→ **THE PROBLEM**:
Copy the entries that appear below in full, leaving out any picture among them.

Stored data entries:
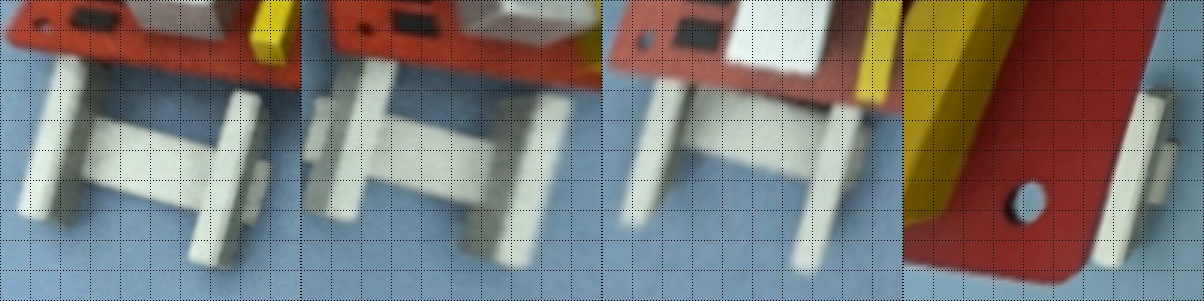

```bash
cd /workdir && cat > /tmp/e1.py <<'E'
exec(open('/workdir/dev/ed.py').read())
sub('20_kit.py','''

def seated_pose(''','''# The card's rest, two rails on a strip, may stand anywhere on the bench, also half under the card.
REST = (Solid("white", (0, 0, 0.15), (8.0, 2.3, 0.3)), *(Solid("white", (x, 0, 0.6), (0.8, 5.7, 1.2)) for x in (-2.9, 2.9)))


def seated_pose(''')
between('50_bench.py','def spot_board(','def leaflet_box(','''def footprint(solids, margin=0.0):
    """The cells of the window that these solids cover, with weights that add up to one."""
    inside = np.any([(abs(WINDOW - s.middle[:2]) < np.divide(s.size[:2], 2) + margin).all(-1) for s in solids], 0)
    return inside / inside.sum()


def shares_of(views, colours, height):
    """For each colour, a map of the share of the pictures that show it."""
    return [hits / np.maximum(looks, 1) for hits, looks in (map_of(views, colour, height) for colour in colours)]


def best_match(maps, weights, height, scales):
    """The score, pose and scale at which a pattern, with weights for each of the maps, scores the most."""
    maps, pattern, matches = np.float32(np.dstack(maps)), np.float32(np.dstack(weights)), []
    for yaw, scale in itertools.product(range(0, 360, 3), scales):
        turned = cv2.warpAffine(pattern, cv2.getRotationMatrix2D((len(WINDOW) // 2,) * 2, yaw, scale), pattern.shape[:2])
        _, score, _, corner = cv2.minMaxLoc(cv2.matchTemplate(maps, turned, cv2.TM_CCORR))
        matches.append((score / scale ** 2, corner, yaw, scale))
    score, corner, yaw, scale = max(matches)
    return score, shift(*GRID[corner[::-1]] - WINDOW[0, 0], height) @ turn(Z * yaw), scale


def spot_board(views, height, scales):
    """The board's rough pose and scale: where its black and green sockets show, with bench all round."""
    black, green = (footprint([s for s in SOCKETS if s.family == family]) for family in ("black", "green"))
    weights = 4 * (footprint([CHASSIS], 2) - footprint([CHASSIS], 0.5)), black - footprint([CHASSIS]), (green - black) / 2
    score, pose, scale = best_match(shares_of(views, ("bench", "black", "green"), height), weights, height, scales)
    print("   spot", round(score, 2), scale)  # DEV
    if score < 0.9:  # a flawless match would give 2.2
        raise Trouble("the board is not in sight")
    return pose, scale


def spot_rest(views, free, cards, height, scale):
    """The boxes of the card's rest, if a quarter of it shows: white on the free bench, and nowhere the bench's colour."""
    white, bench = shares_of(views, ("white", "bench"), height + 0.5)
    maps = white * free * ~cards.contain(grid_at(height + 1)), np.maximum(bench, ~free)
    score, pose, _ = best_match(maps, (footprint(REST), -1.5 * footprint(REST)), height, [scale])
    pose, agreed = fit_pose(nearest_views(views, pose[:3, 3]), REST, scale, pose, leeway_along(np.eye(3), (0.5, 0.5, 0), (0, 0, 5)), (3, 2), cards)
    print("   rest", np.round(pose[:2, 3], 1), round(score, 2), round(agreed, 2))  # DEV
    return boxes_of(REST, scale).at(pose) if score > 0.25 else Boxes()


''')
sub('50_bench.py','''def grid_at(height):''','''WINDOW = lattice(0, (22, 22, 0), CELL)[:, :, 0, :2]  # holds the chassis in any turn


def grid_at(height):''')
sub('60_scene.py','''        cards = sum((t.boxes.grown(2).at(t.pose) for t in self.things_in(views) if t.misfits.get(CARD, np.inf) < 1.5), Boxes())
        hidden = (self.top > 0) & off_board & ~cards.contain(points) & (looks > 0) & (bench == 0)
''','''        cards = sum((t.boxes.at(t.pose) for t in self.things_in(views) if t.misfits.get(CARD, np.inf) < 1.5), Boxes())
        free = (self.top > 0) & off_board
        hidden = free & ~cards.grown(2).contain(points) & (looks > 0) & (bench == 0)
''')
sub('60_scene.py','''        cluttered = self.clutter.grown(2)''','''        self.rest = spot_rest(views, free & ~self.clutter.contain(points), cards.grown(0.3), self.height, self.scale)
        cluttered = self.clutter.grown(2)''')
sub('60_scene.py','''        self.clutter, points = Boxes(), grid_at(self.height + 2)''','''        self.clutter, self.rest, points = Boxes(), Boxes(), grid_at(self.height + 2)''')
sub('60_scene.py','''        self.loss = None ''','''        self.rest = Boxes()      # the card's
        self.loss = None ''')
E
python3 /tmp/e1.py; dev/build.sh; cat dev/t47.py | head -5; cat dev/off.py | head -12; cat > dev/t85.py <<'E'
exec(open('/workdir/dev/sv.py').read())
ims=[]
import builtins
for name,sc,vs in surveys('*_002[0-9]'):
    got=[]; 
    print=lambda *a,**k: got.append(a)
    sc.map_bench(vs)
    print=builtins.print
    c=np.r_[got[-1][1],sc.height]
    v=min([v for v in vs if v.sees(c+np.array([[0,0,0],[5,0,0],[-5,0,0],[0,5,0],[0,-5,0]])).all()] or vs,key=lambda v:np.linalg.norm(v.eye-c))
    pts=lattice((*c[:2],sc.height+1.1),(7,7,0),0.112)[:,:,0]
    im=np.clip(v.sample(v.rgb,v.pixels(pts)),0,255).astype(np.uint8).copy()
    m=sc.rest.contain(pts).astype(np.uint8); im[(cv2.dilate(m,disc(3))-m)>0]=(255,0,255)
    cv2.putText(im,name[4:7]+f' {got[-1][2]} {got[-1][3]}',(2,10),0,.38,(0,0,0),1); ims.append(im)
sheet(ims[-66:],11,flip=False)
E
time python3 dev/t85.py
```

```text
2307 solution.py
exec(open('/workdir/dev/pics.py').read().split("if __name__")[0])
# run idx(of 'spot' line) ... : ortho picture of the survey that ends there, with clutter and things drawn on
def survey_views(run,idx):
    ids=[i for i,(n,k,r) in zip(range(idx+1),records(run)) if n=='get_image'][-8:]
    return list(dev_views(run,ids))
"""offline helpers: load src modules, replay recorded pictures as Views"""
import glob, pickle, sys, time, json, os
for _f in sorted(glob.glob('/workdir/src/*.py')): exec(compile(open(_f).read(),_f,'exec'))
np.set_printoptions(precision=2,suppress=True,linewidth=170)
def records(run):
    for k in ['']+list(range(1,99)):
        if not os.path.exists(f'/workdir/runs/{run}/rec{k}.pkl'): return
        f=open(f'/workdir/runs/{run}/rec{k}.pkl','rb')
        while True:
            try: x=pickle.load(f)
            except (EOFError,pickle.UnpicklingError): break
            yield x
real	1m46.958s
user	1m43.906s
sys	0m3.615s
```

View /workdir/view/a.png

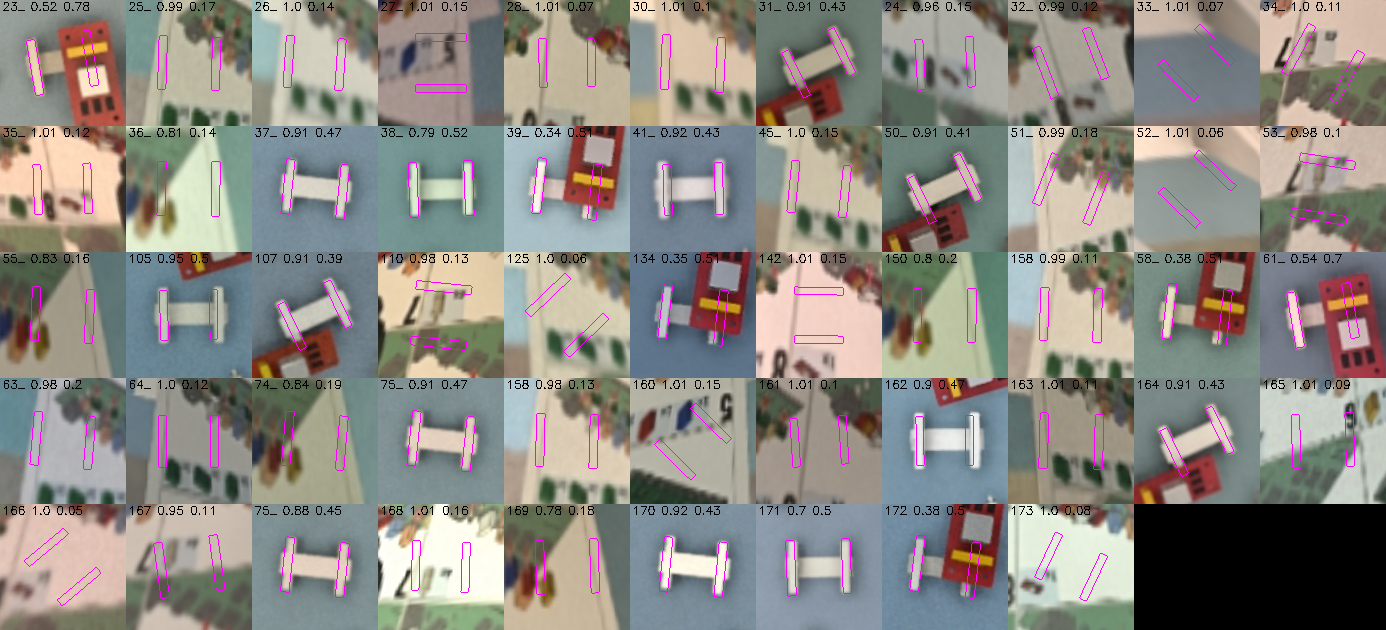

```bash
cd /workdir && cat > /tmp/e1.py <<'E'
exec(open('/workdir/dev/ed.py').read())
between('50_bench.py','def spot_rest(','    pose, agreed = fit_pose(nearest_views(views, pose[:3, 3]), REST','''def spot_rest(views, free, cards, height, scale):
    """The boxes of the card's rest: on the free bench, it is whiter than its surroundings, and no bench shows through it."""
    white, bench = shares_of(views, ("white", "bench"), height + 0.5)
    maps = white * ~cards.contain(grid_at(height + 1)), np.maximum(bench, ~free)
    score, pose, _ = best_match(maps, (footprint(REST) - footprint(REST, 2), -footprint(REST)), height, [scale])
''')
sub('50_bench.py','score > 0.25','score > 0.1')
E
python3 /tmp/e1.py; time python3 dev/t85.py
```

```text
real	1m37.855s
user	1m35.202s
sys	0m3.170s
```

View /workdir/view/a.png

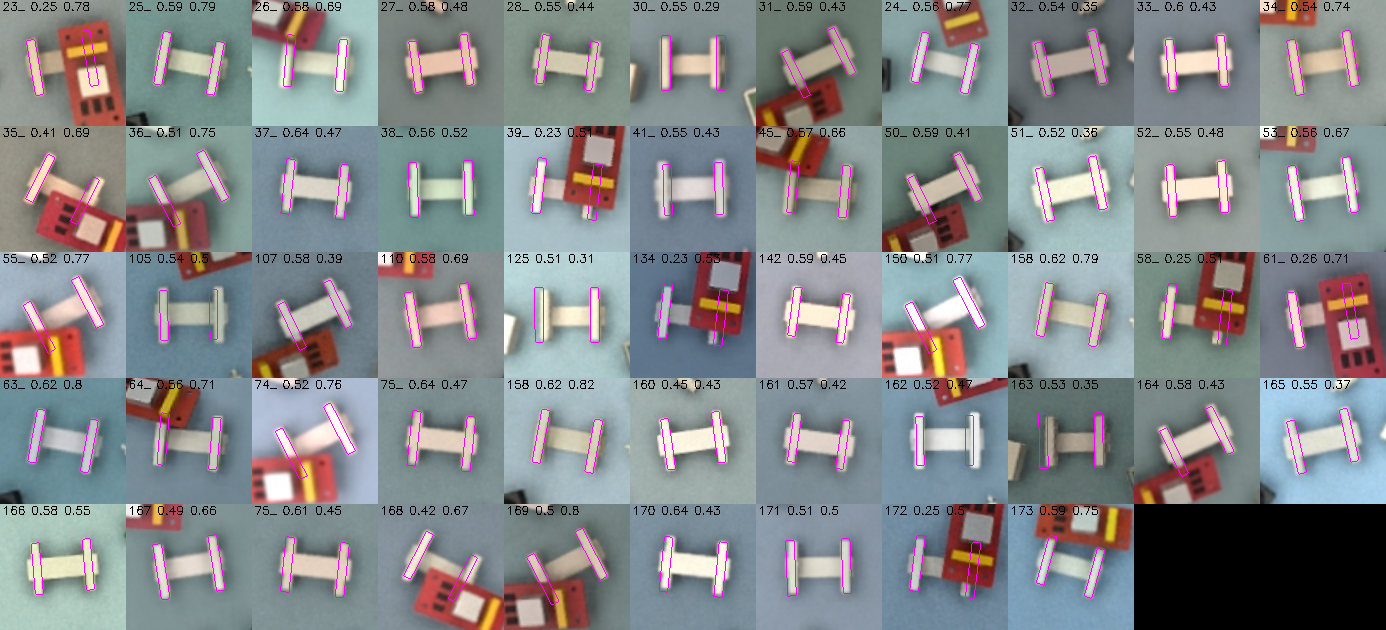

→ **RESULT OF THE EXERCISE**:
```bash
cd /workdir && cat > /tmp/e1.py <<'E'
exec(open('/workdir/dev/ed.py').read())
sub('20_kit.py','''

def seated_pose(''','''# The card's rest, two rails on a strip, may stand anywhere on the bench, also half under the card.
REST = (Solid("white", (0, 0, 0.15), (8.0, 2.3, 0.3)), *(Solid("white", (x, 0, 0.6), (0.8, 5.7, 1.2)) for x in (-2.9, 2.9)))


def seated_pose(''')
between('50_bench.py','def spot_board(','def leaflet_box(','''def footprint(solids, margin=0.0):
    """The cells of the window that these solids cover, with weights that add up to one."""
    inside = np.any([(abs(WINDOW - s.middle[:2]) < np.divide(s.size[:2], 2) + margin).all(-1) for s in solids], 0)
    return inside / inside.sum()


def shares_of(views, colours, height):
    """For each colour, a map of the share of the pictures that show it."""
    return [hits / np.maximum(looks, 1) for hits, looks in (map_of(views, colour, height) for colour in colours)]


def best_match(maps, weights, height, scales):
    """The score, pose and scale at which a pattern, with weights for each of the maps, scores the most."""
    maps, pattern, matches = np.float32(np.dstack(maps)), np.float32(np.dstack(weights)), []
    for yaw, scale in itertools.product(range(0, 360, 3), scales):
        turned = cv2.warpAffine(pattern, cv2.getRotationMatrix2D((len(WINDOW) // 2,) * 2, yaw, scale), pattern.shape[:2])
        _, score, _, corner = cv2.minMaxLoc(cv2.matchTemplate(maps, turned, cv2.TM_CCORR))
        matches.append((score / scale ** 2, corner, yaw, scale))
    score, corner, yaw, scale = max(matches)
    return score, shift(*GRID[corner[::-1]] - WINDOW[0, 0], height) @ turn(Z * yaw), scale


def spot_board(views, height, scales):
    """The board's rough pose and scale: where its black and green sockets show, with bench all round."""
    black, green = (footprint([s for s in SOCKETS if s.family == family]) for family in ("black", "green"))
    weights = 4 * (footprint([CHASSIS], 2) - footprint([CHASSIS], 0.5)), black - footprint([CHASSIS]), (green - black) / 2
    score, pose, scale = best_match(shares_of(views, ("bench", "black", "green"), height), weights, height, scales)
    print("   spot", round(score, 2), scale)  # DEV
    if score < 0.9:  # a flawless match would give 2.2
        raise Trouble("the board is not in sight")
    return pose, scale


def spot_rest(views, free, cards, height, scale):
    """The boxes of the card's rest, if a quarter of it shows: white on the free bench, and nowhere the bench's colour."""
    white, bench = shares_of(views, ("white", "bench"), height + 0.5)
    maps = white * free * ~cards.contain(grid_at(height + 1)), np.maximum(bench, ~free)
    score, pose, _ = best_match(maps, (footprint(REST), -1.5 * footprint(REST)), height, [scale])
    pose, agreed = fit_pose(nearest_views(views, pose[:3, 3]), REST, scale, pose, leeway_along(np.eye(3), (0.5, 0.5, 0), (0, 0, 5)), (3, 2), cards)
    print("   rest", np.round(pose[:2, 3], 1), round(score, 2), round(agreed, 2))  # DEV
    return boxes_of(REST, scale).at(pose) if score > 0.25 else Boxes()


''')
sub('50_bench.py','''def grid_at(height):''','''WINDOW = lattice(0, (22, 22, 0), CELL)[:, :, 0, :2]  # holds the chassis in any turn


def grid_at(height):''')
sub('60_scene.py','''        cards = sum((t.boxes.grown(2).at(t.pose) for t in self.things_in(views) if t.misfits.get(CARD, np.inf) < 1.5), Boxes())
        hidden = (self.top > 0) & off_board & ~cards.contain(points) & (looks > 0) & (bench == 0)
''','''        cards = sum((t.boxes.at(t.pose) for t in self.things_in(views) if t.misfits.get(CARD, np.inf) < 1.5), Boxes())
        free = (self.top > 0) & off_board
        hidden = free & ~cards.grown(2).contain(points) & (looks > 0) & (bench == 0)
''')
sub('60_scene.py','''        cluttered = self.clutter.grown(2)''','''        self.rest = spot_rest(views, free & ~self.clutter.contain(points), cards.grown(0.3), self.height, self.scale)
        cluttered = self.clutter.grown(2)''')
sub('60_scene.py','''        self.clutter, points = Boxes(), grid_at(self.height + 2)''','''        self.clutter, self.rest, points = Boxes(), Boxes(), grid_at(self.height + 2)''')
sub('60_scene.py','''        self.loss = None ''','''        self.rest = Boxes()      # the card's
        self.loss = None ''')
E
python3 /tmp/e1.py; dev/build.sh; cat dev/t47.py | head -5; cat dev/off.py | head -12; cat > dev/t85.py <<'E'
exec(open('/workdir/dev/sv.py').read())
ims=[]
import builtins
for name,sc,vs in surveys('*_002[0-9]'):
    got=[]; 
    print=lambda *a,**k: got.append(a)
    sc.map_bench(vs)
    print=builtins.print
    c=np.r_[got[-1][1],sc.height]
    v=min([v for v in vs if v.sees(c+np.array([[0,0,0],[5,0,0],[-5,0,0],[0,5,0],[0,-5,0]])).all()] or vs,key=lambda v:np.linalg.norm(v.eye-c))
    pts=lattice((*c[:2],sc.height+1.1),(7,7,0),0.112)[:,:,0]
    im=np.clip(v.sample(v.rgb,v.pixels(pts)),0,255).astype(np.uint8).copy()
    m=sc.rest.contain(pts).astype(np.uint8); im[(cv2.dilate(m,disc(3))-m)>0]=(255,0,255)
    cv2.putText(im,name[4:7]+f' {got[-1][2]} {got[-1][3]}',(2,10),0,.38,(0,0,0),1); ims.append(im)
sheet(ims[-66:],11,flip=False)
E
time python3 dev/t85.py
```

```text
2307 solution.py
exec(open('/workdir/dev/pics.py').read().split("if __name__")[0])
# run idx(of 'spot' line) ... : ortho picture of the survey that ends there, with clutter and things drawn on
def survey_views(run,idx):
    ids=[i for i,(n,k,r) in zip(range(idx+1),records(run)) if n=='get_image'][-8:]
    return list(dev_views(run,ids))
"""offline helpers: load src modules, replay recorded pictures as Views"""
import glob, pickle, sys, time, json, os
for _f in sorted(glob.glob('/workdir/src/*.py')): exec(compile(open(_f).read(),_f,'exec'))
np.set_printoptions(precision=2,suppress=True,linewidth=170)
def records(run):
    for k in ['']+list(range(1,99)):
        if not os.path.exists(f'/workdir/runs/{run}/rec{k}.pkl'): return
        f=open(f'/workdir/runs/{run}/rec{k}.pkl','rb')
        while True:
            try: x=pickle.load(f)
            except (EOFError,pickle.UnpicklingError): break
            yield x
real	1m46.958s
user	1m43.906s
sys	0m3.615s
```

View /workdir/view/a.png


```bash
cd /workdir && cat > /tmp/e1.py <<'E'
exec(open('/workdir/dev/ed.py').read())
between('50_bench.py','def spot_rest(','    pose, agreed = fit_pose(nearest_views(views, pose[:3, 3]), REST','''def spot_rest(views, free, cards, height, scale):
    """The boxes of the card's rest: on the free bench, it is whiter than its surroundings, and no bench shows through it."""
    white, bench = shares_of(views, ("white", "bench"), height + 0.5)
    maps = white * ~cards.contain(grid_at(height + 1)), np.maximum(bench, ~free)
    score, pose, _ = best_match(maps, (footprint(REST) - footprint(REST, 2), -footprint(REST)), height, [scale])
''')
sub('50_bench.py','score > 0.25','score > 0.1')
E
python3 /tmp/e1.py; time python3 dev/t85.py
```

```text
real	1m37.855s
user	1m35.202s
sys	0m3.170s
```

View /workdir/view/a.png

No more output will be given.